F.dropout is only used in train, I confused how to use chainer.using_config in it? How does it works and chainer how to know it is in training or predict?


Solution

  • From Chainer v2, function behavior is controlled by the config variable, according to the official doc,

    chainer.config.train

    Training mode flag. If it is True, Chainer runs in the training mode. Otherwise, it runs in the testing (evaluation) mode. The default value is True.

    You may control this config by following two ways.

    1. Simply assign the value.

    chainer.config.train = False
    here, code runs in the test mode, and dropout won't drop any unit.
    model(x)  
    chainer.config.train = True
    

    2. with using_config(key, value) notation

    If we use above case, you might need to set True and False often, chainer provides with using_config(key, value) notation to ease this setting.

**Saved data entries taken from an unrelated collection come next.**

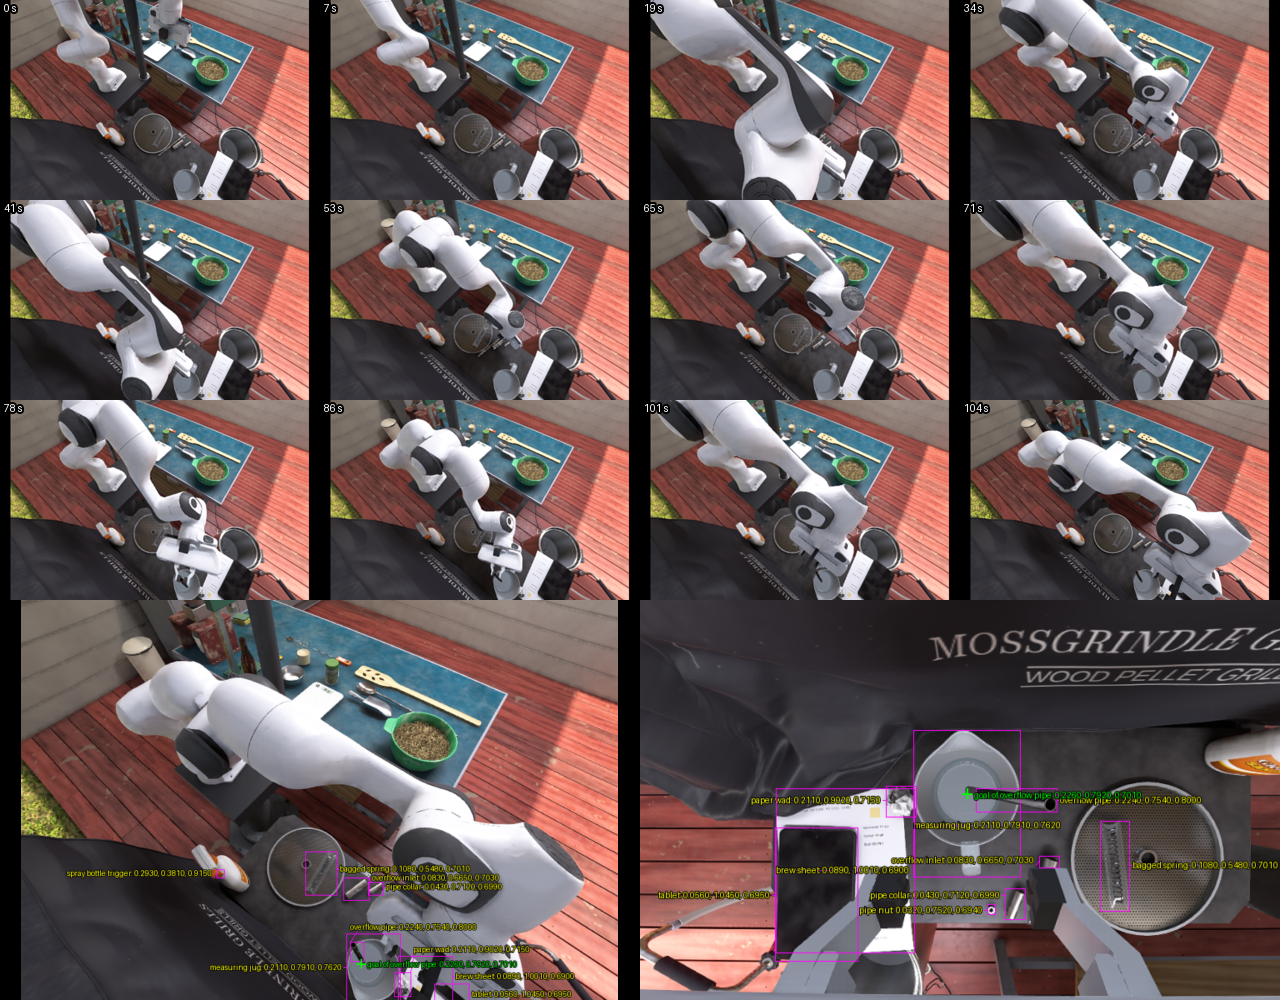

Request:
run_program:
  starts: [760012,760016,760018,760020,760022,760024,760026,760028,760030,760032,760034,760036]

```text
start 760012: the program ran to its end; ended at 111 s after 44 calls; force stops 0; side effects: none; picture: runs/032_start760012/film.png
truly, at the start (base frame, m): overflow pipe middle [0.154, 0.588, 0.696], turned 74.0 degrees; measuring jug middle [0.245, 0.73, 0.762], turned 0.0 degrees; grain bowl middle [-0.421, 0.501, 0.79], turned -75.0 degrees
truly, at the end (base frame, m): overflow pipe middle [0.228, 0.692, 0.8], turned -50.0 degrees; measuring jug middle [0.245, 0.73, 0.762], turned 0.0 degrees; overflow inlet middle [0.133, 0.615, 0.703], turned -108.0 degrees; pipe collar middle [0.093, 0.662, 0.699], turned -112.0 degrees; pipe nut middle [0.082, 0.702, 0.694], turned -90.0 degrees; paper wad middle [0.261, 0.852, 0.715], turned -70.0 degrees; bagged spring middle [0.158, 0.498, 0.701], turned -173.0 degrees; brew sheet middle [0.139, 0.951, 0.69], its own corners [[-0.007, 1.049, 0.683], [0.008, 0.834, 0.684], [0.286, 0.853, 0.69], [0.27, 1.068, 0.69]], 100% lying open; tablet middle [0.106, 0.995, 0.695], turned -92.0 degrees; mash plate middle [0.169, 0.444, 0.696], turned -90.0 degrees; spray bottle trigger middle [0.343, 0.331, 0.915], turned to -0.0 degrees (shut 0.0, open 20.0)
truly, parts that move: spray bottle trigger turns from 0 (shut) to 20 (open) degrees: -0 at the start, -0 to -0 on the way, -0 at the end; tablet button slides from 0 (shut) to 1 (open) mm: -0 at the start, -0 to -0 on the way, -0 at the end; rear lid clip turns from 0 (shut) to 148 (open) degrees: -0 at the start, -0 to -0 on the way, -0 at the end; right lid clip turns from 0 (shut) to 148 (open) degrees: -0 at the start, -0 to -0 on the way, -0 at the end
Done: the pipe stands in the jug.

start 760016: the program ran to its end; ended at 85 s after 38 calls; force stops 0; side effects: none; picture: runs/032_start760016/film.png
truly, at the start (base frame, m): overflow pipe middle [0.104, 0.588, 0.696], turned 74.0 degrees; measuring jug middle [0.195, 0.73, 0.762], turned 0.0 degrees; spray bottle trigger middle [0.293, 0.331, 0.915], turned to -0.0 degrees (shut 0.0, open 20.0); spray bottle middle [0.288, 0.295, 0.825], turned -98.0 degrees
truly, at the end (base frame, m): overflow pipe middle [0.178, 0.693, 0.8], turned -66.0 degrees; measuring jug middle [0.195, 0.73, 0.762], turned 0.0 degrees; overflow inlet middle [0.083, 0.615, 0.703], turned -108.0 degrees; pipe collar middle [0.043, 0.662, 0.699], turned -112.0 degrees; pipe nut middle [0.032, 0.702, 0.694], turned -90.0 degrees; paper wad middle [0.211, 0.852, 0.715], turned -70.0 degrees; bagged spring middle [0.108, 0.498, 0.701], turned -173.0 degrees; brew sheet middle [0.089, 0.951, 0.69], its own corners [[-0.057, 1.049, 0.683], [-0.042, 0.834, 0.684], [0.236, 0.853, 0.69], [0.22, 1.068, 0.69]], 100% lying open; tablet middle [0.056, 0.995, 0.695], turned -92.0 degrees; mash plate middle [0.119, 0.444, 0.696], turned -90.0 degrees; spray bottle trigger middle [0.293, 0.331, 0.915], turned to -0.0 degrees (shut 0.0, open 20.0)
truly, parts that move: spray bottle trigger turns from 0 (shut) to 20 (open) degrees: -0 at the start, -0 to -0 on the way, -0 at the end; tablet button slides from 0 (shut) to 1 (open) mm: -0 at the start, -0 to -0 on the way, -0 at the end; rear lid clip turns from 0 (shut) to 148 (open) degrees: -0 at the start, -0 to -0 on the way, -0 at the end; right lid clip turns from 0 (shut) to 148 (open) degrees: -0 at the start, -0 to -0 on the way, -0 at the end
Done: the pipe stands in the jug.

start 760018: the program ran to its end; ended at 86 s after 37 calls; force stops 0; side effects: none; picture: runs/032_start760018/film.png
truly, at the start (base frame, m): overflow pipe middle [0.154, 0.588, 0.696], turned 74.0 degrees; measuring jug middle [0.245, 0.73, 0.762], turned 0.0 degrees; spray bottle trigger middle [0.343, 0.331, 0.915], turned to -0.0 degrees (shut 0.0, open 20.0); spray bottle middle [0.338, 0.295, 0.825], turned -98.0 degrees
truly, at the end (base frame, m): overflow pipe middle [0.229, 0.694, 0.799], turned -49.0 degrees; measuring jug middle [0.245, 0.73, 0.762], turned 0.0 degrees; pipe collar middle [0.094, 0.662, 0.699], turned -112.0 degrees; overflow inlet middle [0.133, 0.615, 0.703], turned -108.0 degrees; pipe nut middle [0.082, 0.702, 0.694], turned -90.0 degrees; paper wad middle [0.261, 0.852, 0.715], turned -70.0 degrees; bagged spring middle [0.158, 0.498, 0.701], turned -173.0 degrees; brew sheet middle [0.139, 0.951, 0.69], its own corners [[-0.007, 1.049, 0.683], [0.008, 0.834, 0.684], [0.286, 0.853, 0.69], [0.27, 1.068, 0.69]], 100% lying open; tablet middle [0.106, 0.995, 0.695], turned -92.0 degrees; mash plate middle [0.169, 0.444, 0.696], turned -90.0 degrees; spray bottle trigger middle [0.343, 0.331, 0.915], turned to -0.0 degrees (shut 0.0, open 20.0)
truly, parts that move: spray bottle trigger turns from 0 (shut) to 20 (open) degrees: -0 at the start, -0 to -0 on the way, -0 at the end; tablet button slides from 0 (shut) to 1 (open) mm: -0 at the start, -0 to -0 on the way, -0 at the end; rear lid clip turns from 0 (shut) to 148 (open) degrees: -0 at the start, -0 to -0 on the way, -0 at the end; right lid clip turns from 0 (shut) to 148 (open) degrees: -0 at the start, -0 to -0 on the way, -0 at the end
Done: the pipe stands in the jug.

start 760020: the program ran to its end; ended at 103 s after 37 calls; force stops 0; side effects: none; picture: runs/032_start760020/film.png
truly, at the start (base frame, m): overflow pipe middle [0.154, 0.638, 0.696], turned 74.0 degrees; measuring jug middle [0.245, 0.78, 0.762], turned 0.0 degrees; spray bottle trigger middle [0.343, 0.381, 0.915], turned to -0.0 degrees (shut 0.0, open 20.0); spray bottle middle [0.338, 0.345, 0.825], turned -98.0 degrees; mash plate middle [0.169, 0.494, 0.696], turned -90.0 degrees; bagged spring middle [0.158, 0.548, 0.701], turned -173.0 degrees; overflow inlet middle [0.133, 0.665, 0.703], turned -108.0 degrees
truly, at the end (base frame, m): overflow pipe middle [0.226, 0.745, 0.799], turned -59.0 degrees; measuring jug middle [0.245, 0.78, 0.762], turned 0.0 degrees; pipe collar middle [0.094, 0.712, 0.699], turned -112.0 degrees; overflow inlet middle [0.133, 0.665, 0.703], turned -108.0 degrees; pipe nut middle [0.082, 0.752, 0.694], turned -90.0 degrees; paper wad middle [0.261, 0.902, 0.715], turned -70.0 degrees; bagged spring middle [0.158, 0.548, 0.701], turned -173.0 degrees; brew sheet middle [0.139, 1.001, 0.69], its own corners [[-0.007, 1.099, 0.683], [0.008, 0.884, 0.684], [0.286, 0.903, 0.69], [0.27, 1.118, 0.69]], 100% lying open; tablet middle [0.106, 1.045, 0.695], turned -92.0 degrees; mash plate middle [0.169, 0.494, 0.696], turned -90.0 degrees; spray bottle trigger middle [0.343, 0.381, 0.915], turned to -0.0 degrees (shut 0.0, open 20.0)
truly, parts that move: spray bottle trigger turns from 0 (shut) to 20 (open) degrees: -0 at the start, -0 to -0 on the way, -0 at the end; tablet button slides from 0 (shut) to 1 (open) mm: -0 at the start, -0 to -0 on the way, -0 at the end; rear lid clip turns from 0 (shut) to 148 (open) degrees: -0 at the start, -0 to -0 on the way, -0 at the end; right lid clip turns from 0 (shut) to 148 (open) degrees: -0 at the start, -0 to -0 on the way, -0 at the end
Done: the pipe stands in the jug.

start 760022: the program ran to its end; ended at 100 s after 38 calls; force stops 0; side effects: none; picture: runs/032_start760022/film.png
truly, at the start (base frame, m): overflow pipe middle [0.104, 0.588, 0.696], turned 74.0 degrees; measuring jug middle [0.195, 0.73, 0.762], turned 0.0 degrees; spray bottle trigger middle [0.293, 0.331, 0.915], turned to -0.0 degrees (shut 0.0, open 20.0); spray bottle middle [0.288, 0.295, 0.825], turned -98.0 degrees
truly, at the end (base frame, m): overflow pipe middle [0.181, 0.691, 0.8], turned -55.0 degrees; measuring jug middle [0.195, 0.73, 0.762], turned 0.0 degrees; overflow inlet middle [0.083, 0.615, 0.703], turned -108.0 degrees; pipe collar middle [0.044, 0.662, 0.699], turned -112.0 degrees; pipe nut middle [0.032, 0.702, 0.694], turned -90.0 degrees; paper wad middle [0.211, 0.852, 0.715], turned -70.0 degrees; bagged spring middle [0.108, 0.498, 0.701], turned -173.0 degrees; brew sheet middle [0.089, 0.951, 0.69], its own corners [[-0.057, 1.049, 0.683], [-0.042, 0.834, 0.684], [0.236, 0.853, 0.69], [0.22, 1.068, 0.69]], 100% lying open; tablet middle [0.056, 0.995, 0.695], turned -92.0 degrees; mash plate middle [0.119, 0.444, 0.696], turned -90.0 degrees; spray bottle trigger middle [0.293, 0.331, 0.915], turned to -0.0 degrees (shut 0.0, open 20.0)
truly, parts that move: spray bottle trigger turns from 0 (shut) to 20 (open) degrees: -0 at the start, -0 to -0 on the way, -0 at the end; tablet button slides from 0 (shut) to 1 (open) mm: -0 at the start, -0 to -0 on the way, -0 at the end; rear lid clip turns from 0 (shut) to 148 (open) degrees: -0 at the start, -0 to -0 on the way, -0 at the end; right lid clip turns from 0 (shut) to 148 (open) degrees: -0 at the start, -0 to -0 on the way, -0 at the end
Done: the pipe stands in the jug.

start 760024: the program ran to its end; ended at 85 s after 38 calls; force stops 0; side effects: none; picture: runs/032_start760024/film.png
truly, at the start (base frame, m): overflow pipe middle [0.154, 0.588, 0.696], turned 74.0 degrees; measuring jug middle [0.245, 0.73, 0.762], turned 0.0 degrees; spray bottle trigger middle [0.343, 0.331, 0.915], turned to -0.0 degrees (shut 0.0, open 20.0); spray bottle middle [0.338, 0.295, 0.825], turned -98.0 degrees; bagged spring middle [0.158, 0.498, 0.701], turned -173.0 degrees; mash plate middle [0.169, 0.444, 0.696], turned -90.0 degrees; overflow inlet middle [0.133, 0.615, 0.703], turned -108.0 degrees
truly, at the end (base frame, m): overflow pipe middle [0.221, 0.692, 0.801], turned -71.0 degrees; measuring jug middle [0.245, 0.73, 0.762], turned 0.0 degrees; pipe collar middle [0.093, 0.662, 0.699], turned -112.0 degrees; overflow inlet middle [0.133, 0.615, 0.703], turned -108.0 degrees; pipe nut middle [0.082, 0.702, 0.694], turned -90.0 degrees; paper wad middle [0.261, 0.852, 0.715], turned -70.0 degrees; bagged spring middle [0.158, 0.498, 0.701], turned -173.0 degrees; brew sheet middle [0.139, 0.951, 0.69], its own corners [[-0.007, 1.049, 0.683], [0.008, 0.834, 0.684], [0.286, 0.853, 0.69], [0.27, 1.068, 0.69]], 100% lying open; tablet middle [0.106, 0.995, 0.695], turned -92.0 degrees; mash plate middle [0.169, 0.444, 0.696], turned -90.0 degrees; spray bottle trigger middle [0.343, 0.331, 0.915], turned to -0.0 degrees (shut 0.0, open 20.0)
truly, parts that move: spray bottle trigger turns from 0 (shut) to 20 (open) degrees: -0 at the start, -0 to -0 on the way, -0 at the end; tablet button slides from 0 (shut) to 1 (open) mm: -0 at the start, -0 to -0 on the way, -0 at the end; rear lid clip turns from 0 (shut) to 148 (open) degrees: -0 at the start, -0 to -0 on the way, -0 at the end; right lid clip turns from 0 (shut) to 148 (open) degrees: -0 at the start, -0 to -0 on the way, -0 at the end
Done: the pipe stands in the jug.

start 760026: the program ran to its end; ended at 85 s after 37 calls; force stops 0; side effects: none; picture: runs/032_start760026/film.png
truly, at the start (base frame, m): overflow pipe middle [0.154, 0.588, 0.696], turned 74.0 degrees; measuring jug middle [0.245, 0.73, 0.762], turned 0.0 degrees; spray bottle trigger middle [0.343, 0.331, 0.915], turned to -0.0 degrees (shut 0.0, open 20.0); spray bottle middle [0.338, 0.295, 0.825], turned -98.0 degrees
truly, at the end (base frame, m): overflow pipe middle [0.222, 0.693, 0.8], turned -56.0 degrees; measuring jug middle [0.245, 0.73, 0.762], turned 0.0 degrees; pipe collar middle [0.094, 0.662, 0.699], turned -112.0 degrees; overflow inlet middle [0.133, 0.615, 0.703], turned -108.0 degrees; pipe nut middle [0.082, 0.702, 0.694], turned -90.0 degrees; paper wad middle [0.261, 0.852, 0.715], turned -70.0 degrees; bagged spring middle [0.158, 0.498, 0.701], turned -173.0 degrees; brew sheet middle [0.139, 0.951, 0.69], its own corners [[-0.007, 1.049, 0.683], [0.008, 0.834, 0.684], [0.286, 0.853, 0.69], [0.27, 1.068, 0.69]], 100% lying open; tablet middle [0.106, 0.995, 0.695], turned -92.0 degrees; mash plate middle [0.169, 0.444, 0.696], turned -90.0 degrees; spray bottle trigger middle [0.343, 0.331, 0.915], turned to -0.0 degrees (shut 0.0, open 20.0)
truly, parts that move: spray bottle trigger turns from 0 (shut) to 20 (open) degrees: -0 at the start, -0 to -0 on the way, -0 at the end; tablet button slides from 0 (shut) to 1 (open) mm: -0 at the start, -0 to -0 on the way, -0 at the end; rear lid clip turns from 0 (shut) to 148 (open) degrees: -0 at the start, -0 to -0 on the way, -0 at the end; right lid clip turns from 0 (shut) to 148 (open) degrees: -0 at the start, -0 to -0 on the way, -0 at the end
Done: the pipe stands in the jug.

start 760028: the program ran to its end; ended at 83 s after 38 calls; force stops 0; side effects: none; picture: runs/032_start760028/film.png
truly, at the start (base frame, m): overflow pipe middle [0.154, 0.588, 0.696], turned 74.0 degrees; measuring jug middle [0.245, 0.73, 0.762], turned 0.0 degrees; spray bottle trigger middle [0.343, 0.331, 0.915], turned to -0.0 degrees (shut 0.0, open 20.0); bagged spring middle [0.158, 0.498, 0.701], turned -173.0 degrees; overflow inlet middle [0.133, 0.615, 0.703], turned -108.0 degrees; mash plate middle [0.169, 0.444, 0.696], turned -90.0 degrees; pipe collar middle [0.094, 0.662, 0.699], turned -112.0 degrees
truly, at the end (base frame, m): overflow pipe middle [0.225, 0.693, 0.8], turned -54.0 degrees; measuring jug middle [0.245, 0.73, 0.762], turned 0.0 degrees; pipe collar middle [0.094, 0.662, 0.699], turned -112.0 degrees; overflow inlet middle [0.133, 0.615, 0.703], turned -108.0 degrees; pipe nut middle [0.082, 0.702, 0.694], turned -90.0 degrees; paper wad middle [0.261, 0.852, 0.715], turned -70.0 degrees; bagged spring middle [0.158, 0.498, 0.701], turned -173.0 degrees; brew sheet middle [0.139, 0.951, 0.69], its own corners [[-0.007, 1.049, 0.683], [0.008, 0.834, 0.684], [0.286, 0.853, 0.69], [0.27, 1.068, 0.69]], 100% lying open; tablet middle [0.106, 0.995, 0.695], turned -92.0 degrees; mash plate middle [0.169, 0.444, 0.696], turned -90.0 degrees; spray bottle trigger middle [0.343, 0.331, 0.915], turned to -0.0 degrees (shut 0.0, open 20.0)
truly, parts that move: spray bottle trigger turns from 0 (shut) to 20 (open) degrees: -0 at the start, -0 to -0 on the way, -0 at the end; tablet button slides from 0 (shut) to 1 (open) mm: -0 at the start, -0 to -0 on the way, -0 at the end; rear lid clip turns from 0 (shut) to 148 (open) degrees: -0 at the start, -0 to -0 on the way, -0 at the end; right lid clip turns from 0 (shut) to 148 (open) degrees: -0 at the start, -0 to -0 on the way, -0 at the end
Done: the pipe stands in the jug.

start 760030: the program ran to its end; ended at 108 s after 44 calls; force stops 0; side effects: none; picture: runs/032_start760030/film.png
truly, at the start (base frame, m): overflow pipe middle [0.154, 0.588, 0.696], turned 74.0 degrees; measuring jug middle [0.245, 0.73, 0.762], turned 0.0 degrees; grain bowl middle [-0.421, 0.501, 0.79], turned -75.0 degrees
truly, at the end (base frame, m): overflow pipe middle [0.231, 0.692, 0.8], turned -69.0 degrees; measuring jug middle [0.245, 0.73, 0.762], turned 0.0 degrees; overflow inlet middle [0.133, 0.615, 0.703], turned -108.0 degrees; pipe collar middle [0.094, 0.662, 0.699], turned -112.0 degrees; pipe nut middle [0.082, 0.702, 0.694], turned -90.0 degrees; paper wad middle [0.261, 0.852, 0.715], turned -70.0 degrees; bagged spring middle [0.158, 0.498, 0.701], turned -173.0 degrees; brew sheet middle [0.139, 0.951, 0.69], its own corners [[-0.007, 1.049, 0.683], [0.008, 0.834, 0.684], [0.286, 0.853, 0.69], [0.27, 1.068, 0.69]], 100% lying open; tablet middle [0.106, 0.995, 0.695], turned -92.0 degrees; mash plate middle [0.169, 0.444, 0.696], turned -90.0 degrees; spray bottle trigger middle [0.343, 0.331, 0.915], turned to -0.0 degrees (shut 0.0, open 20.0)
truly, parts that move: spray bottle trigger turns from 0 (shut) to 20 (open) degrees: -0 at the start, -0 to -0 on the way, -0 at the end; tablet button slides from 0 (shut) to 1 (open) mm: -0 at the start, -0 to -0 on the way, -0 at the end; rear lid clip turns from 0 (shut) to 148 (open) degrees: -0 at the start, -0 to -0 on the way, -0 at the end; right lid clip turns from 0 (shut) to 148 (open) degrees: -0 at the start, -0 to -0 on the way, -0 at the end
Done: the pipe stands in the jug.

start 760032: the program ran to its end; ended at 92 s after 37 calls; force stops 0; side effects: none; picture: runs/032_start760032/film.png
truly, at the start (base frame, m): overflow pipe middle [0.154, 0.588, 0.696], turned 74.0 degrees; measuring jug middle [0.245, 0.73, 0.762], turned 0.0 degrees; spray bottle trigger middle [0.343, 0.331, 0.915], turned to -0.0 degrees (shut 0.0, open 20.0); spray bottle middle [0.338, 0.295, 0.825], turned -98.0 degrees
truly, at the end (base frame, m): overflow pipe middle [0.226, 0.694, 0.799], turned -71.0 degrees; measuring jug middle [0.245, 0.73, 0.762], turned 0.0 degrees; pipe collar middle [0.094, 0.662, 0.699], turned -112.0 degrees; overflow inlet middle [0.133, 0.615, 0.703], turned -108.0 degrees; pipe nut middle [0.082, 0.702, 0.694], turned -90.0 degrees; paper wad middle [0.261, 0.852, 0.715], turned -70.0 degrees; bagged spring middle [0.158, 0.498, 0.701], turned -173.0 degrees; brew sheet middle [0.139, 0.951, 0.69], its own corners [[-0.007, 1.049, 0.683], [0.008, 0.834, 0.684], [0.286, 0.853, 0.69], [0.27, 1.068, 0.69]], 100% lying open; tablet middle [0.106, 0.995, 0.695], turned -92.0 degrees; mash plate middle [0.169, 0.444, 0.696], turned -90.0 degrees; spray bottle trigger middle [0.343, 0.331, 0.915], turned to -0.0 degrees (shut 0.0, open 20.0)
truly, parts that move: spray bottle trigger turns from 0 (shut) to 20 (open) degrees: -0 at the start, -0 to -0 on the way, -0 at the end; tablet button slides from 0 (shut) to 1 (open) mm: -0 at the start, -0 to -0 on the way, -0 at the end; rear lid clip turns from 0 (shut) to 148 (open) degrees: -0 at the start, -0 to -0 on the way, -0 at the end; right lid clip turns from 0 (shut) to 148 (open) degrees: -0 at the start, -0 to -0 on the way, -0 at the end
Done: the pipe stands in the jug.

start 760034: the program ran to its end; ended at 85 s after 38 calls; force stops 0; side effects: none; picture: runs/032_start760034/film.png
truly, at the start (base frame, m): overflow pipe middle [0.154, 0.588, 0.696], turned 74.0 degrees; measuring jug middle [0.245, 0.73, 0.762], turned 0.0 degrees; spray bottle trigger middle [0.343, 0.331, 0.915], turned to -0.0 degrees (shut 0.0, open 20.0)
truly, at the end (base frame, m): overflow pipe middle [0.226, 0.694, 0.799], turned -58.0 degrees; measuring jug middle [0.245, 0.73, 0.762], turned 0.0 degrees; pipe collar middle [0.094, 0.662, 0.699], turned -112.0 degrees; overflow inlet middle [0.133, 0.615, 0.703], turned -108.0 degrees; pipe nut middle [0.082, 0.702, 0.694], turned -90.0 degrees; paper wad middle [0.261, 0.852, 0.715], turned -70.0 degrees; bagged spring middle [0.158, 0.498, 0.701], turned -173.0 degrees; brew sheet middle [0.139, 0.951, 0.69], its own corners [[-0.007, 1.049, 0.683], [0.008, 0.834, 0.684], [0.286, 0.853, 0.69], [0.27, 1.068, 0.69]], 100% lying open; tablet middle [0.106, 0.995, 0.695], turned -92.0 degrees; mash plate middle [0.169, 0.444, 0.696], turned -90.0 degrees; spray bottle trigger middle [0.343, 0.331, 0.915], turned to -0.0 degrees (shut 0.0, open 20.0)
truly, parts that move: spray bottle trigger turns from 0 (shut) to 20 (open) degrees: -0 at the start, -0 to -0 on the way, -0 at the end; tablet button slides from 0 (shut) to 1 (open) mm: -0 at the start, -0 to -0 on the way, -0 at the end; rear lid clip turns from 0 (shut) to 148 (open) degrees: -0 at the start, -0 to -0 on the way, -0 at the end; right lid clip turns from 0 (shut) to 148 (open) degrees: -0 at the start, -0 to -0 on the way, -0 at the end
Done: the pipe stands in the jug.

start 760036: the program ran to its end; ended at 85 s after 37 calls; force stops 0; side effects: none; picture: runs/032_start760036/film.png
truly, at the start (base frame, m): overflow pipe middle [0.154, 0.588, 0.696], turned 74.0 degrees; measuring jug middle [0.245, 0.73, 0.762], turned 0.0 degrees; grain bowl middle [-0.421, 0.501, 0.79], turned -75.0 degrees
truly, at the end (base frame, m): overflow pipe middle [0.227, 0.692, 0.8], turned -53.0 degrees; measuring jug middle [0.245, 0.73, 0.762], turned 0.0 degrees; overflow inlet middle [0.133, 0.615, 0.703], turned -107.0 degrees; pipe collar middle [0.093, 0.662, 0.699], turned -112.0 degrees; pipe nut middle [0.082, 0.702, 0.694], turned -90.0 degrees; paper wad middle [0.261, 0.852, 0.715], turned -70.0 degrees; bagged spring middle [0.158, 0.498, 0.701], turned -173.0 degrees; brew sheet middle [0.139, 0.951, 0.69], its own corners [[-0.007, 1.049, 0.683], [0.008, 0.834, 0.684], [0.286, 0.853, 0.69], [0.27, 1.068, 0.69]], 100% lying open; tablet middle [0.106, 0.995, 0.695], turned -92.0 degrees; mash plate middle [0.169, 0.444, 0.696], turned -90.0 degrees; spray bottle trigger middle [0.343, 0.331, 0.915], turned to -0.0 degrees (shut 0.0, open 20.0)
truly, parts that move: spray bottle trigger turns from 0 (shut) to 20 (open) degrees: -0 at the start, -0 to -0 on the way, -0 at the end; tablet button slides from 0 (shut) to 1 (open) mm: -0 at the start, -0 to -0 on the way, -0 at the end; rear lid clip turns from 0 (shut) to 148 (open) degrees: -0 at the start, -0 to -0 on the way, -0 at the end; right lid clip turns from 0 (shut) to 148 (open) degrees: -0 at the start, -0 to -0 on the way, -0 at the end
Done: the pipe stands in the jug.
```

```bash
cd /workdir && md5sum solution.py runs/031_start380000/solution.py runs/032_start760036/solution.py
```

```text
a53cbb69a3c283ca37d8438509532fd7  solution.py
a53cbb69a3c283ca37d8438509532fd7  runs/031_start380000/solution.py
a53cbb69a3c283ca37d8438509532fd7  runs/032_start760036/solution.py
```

    with chainer.using_config('train', False):
        # train config is set to False, thus code runs in the test mode.
        model(x)
    
    # Here, train config is recovered to original value.
    ...
    

    Note1: If you are using trainer moudule, Evaluator will handle these configuration automatically during validation/evaluation (see document, or source code). It means train config is set to False and dropout runs as evaluate mode when calculating validation loss.

    Note2: train config is used to switch "train" mode and "evaluate/validation". If you need "predict" code, you need to implement separately.